Как наш голод несравним с голодом пропустившего обед человека, так и наши страдания от холода нельзя передать обычными словами. Мы совсем другое имеем в виду, когда говорим «голод», «усталость», «страх», когда говорим «боль», говорим «зима». Эти слова — свободные, их придумали и употребляют свободные люди, которые живут со своими радостями и страданиями в собственных домах. Если бы лагеря просуществовали дольше, возник бы новый, более меткий язык, а сейчас нам не хватает его, чтобы объяснить, каково работать целый день на ветру при минусовой температуре, когда на тебе только рубашка, трусы, матерчатые штаны и куртка, когда ты ощущаешь слабость во всем теле, страдаешь от голода и постоянно помнишь о неизбежности конца.

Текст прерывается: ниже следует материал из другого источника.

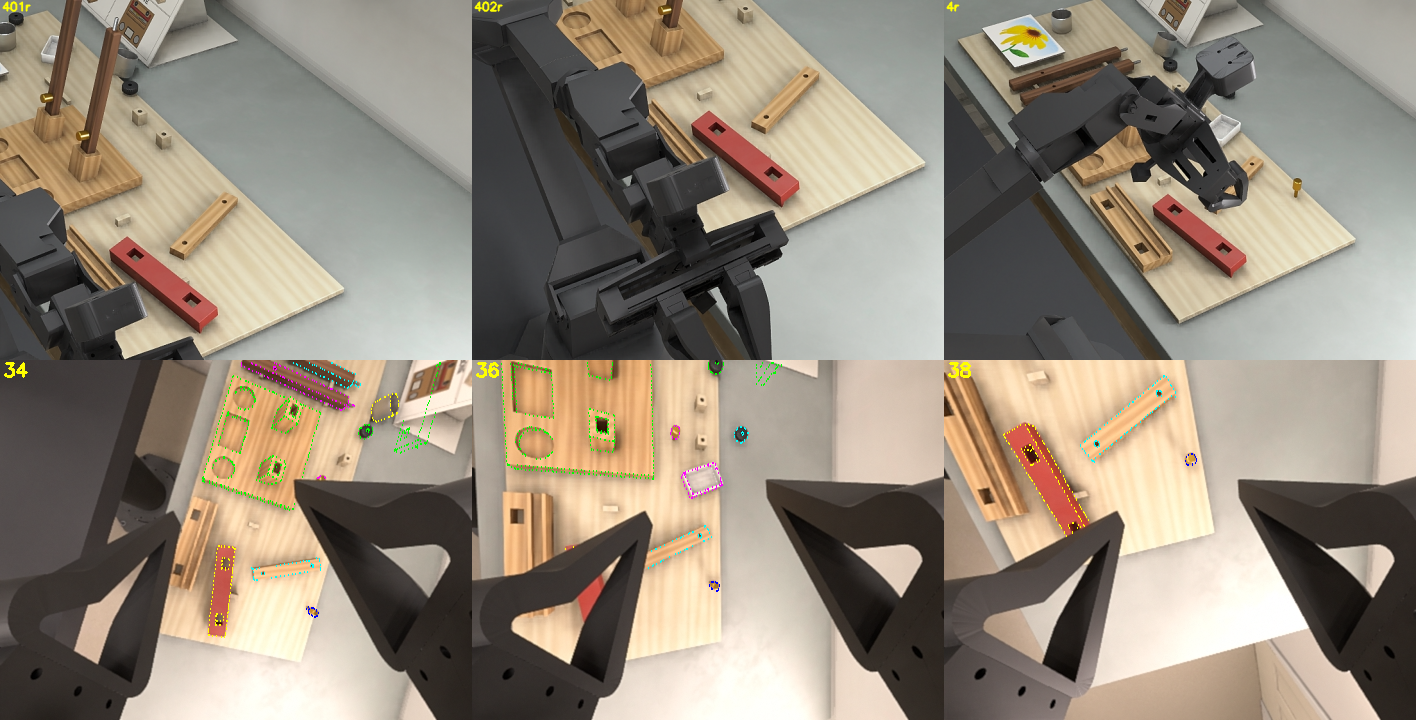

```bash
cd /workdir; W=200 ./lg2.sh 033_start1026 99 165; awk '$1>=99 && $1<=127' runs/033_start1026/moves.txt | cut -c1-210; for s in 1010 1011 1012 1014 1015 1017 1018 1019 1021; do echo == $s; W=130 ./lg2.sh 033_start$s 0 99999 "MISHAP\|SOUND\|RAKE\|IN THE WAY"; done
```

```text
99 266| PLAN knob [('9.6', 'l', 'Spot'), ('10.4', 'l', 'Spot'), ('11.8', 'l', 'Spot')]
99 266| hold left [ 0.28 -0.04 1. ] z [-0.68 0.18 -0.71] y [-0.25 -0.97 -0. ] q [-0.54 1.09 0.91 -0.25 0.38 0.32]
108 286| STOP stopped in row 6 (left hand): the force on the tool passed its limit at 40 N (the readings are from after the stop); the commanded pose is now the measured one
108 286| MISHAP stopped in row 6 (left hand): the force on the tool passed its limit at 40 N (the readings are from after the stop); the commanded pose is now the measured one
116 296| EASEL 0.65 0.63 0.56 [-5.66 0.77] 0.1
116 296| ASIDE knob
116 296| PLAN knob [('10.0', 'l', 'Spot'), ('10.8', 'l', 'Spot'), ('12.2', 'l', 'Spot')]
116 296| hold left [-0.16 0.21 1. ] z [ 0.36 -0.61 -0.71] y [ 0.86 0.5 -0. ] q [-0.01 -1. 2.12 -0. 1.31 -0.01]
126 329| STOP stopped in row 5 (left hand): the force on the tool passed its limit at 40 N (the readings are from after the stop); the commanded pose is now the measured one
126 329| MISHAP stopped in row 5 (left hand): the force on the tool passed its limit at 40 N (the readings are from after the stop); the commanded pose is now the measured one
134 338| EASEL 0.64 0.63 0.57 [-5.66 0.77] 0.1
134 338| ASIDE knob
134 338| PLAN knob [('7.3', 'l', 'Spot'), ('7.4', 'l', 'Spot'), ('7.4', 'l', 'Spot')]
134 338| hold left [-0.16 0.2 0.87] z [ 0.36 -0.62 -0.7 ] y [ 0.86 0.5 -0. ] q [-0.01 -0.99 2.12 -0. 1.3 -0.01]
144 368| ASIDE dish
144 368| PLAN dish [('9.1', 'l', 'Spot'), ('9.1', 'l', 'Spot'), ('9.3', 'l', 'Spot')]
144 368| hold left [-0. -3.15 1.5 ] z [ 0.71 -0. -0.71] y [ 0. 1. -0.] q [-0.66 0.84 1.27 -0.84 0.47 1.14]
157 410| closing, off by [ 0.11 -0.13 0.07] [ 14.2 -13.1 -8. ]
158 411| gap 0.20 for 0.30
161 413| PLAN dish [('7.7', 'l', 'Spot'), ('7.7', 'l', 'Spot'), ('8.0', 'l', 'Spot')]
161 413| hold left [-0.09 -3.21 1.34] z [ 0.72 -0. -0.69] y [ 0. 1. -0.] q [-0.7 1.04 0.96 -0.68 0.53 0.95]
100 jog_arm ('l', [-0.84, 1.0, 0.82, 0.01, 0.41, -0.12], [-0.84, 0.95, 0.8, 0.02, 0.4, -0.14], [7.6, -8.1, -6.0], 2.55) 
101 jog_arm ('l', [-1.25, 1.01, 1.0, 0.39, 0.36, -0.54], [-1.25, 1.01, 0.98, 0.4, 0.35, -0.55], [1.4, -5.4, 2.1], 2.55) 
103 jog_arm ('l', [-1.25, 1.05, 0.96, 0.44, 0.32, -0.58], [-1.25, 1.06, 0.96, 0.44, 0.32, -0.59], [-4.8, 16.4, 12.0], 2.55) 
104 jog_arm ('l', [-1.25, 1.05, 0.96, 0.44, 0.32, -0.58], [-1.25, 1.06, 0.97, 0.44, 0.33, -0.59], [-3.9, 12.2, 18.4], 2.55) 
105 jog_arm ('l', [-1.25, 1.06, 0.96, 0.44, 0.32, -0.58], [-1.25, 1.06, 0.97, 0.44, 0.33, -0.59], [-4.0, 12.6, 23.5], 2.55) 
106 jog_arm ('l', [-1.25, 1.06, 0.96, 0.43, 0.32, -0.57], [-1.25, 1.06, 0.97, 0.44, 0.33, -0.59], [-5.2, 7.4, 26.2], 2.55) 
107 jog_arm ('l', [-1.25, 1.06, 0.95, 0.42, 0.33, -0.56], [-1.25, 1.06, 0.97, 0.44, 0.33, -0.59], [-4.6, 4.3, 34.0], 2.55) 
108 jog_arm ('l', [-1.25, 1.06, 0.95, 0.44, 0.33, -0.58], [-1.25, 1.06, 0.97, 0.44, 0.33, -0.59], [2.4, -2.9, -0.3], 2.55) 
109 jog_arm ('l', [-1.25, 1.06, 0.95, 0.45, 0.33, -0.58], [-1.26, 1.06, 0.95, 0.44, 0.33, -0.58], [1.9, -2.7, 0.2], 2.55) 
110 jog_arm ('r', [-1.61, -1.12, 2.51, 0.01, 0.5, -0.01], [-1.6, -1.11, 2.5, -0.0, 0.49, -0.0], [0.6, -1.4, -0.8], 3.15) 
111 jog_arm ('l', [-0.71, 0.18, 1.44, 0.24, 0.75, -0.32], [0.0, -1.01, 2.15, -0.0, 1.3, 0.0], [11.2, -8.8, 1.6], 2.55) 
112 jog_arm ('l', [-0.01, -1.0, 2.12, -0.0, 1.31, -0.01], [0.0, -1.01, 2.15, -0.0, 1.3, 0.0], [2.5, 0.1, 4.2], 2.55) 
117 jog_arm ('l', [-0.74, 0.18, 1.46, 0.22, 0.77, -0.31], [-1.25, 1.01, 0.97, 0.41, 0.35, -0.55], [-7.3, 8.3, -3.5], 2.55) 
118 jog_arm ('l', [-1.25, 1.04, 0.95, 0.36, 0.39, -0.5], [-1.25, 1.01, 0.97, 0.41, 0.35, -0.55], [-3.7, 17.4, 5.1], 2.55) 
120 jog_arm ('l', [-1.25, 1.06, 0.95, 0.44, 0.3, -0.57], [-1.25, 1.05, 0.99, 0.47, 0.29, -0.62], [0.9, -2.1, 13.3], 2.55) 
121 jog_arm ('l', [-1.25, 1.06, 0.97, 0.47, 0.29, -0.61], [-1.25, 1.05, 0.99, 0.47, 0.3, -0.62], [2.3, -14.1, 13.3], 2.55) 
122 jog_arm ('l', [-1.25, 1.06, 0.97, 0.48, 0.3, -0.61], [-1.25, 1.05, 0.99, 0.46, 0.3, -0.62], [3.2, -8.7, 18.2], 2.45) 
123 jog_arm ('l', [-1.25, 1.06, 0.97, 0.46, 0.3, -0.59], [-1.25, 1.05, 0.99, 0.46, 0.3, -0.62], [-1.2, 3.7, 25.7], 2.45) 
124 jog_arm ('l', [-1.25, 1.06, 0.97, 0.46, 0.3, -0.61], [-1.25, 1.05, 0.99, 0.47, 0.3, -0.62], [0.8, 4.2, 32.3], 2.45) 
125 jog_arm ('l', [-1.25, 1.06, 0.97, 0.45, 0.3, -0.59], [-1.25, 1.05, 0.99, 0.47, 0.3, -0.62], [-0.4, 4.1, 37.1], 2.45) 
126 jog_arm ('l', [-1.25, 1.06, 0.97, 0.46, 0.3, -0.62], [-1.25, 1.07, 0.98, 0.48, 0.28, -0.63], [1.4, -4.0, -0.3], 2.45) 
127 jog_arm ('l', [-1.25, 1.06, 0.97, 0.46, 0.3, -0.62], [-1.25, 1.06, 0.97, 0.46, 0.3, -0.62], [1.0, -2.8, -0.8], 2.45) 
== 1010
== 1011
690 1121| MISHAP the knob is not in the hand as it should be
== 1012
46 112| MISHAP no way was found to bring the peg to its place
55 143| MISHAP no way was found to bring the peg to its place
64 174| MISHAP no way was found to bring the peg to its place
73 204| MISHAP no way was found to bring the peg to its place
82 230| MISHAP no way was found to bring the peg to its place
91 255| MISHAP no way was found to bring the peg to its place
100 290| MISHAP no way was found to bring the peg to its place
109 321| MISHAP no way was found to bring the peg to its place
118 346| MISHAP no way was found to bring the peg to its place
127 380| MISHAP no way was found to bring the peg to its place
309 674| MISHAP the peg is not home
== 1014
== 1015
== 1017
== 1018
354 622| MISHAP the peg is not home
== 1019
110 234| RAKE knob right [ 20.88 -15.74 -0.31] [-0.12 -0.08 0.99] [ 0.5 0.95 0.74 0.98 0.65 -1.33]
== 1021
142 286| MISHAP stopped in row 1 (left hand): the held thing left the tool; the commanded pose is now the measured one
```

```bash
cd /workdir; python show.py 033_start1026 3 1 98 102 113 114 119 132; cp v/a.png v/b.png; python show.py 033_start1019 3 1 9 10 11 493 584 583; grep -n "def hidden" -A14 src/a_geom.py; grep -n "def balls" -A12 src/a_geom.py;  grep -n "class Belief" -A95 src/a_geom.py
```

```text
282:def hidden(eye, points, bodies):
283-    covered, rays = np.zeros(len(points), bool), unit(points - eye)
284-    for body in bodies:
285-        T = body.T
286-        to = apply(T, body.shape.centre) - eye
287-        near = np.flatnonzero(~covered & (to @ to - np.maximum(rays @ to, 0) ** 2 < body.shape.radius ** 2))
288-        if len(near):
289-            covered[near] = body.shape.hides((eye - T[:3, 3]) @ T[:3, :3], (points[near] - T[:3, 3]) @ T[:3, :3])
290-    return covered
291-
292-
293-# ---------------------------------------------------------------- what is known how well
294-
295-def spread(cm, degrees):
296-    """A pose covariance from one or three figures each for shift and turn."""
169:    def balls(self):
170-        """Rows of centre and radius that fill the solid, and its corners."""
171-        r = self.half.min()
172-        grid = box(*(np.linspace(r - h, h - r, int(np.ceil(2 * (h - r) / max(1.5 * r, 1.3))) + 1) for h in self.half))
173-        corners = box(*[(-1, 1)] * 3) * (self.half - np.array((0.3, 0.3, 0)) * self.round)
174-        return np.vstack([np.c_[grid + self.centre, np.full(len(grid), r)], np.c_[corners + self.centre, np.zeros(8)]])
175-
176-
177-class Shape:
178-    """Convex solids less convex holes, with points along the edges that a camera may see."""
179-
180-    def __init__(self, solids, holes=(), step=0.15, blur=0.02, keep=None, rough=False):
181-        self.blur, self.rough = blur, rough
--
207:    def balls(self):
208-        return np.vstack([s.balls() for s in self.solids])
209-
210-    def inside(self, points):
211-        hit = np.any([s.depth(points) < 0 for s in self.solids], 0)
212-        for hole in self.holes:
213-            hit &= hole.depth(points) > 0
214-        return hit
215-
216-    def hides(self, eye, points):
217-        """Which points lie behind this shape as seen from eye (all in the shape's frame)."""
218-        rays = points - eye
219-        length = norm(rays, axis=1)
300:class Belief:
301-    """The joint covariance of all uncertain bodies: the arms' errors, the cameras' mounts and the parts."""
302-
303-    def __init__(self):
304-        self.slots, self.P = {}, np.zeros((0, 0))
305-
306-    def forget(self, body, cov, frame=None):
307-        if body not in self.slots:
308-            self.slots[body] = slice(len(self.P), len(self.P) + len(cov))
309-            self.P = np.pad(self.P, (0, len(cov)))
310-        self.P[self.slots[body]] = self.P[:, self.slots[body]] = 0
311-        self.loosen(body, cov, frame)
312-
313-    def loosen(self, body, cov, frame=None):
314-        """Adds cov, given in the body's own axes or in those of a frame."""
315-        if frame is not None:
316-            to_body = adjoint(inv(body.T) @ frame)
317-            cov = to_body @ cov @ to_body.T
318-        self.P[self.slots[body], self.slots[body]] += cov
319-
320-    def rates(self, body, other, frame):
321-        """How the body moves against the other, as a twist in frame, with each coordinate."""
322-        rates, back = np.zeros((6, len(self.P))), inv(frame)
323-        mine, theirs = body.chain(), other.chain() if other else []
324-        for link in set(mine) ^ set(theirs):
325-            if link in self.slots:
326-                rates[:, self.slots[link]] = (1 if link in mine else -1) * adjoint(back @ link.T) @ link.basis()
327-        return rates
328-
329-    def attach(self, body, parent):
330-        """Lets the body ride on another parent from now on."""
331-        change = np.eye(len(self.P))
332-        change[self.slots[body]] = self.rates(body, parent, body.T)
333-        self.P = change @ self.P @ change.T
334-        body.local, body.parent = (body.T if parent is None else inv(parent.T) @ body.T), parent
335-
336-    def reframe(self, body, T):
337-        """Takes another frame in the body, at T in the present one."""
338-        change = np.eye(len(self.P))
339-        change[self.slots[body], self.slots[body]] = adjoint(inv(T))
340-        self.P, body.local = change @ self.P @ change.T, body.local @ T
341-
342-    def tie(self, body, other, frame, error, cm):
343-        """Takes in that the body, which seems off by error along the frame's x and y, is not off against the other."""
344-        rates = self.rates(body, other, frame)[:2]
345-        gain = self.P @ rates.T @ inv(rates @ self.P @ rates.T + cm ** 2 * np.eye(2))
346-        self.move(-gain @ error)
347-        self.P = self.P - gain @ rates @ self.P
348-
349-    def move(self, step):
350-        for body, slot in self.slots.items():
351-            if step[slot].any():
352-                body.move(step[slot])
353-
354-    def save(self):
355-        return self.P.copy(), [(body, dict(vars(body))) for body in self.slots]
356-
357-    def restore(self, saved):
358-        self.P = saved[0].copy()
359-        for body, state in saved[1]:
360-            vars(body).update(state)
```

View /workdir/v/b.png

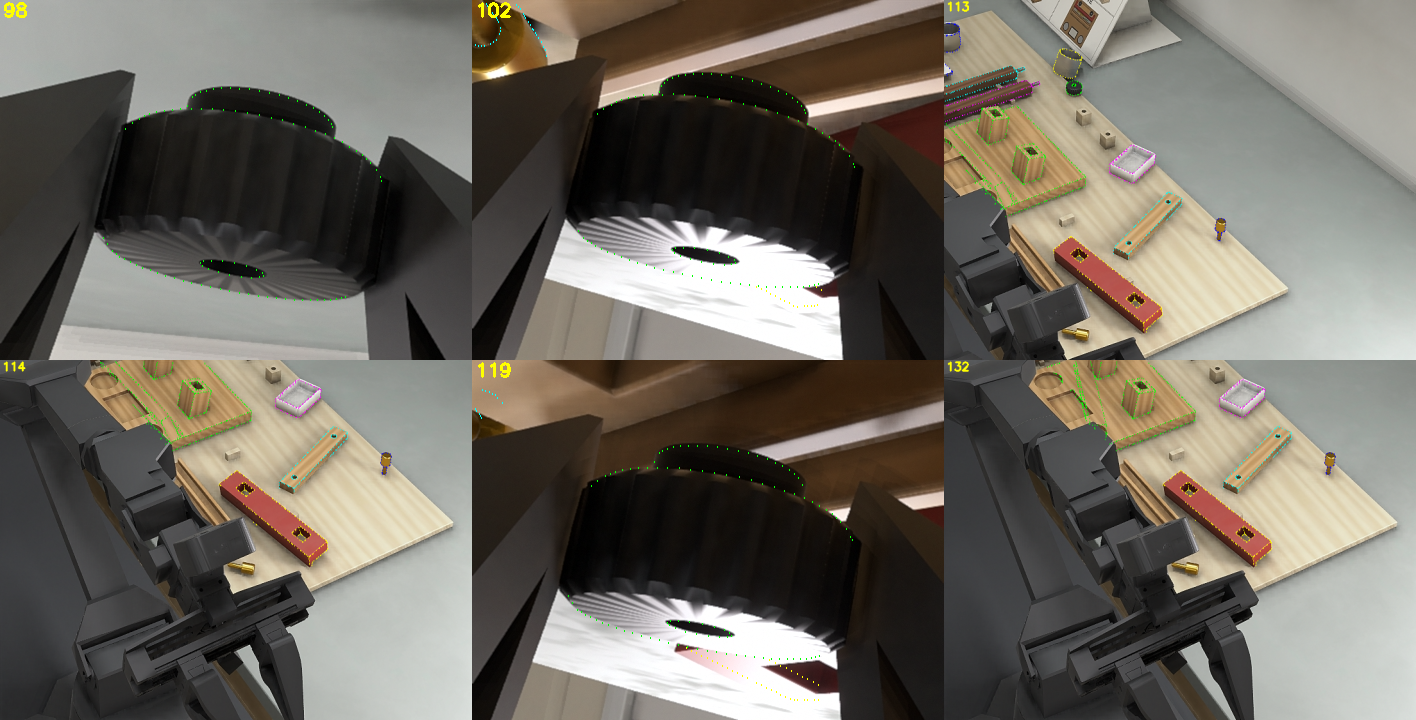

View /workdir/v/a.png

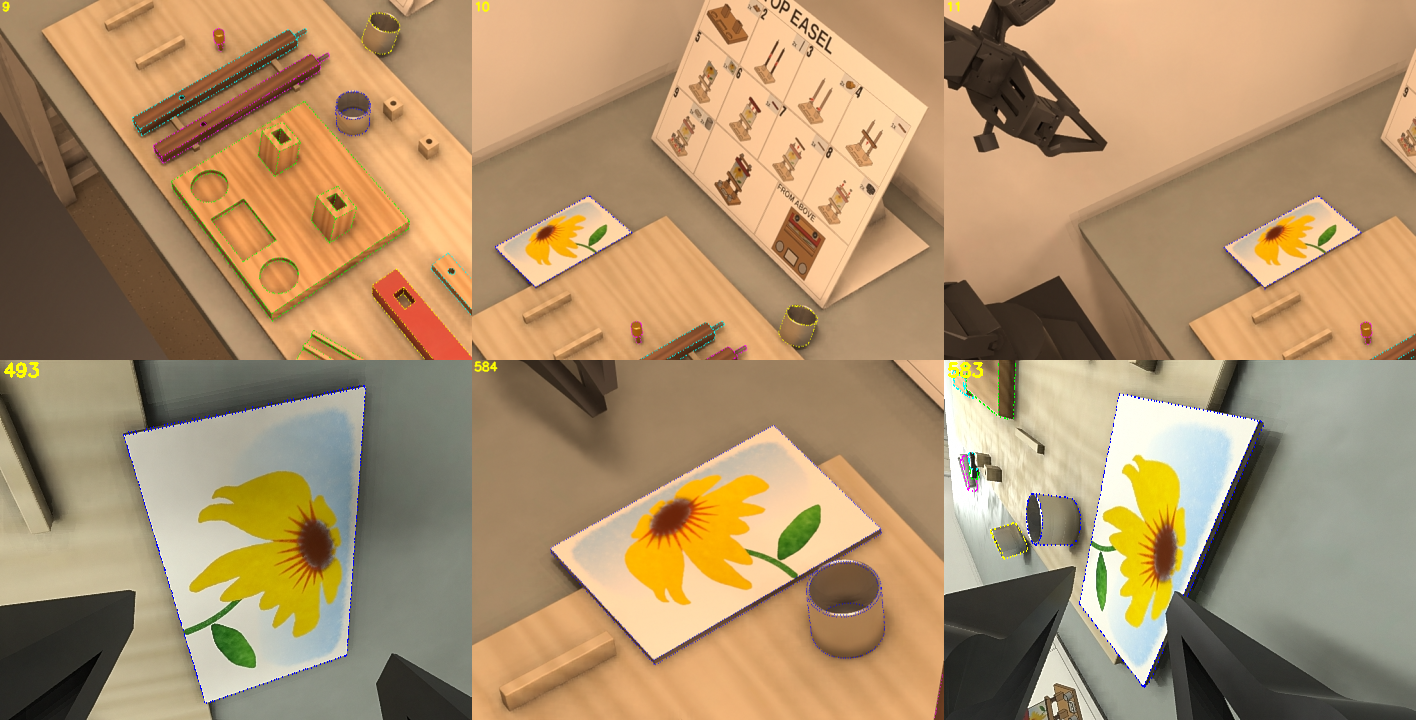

В то утро на наших глазах умерла надежда, так мы восприняли наступление зимы. Мы узнали о ее приходе утром, когда шли из барака в умывальню: небо было беззвездным, в темном холодном воздухе пахло снегом. Стоя в ожидании развода на площади для перекличек, никто не проронил ни слова. Когда в забрезжившем свете мы увидели первые снежинки, то подумали: скажи нам кто-нибудь в эту же пору в прошлом году, что мы проведем в лагере еще одну зиму, мы бросились бы на проволоку под высоким напряжением; впрочем, это и сейчас не поздно бы сделать, но удерживает не поддающаяся никакой логике безумная надежда, за которую нам самим стыдно.
Потому что у слова «зима» есть еще одно значение.
Весной немцы установили в лагере на свободном месте две гигантских палатки. Все теплое время года там жили хефтлинги, по тысяче человек в каждой. Теперь палатки разобрали, а две тысячи их обитателей кое-как рассовали по баракам. Мы, старожилы, знаем немцев, они не любят, когда нарушается порядок, и наверняка в ближайшее время что-нибудь предпримут для уменьшения нашей численности.
Селекции предчувствуются заранее. Гибридное латинско-польское слово «Selekcja» слышишь раз, слышишь два, выделяешь в непонятной иностранной речи. Сначала пропускаешь мимо ушей, потом прислушиваешься, наконец, оно начинает тебя преследовать.
Сегодня утром слово «Selekcja» произнесли поляки. Они первыми узнают все новости, но держат их в секрете от остальных, потому что знать то, чего не знают другие, всегда выгодно. К тому времени, когда про предстоящую селекцию узнают все, поляки уже успеют предпринять необходимые, впрочем достаточно скромные, меры, чтобы ее избежать: подкупят с помощью хлеба и табака врача или влиятельного придурка, вовремя устроятся в Ка-бэ или, наоборот, выпишутся оттуда до того, как нагрянет комиссия.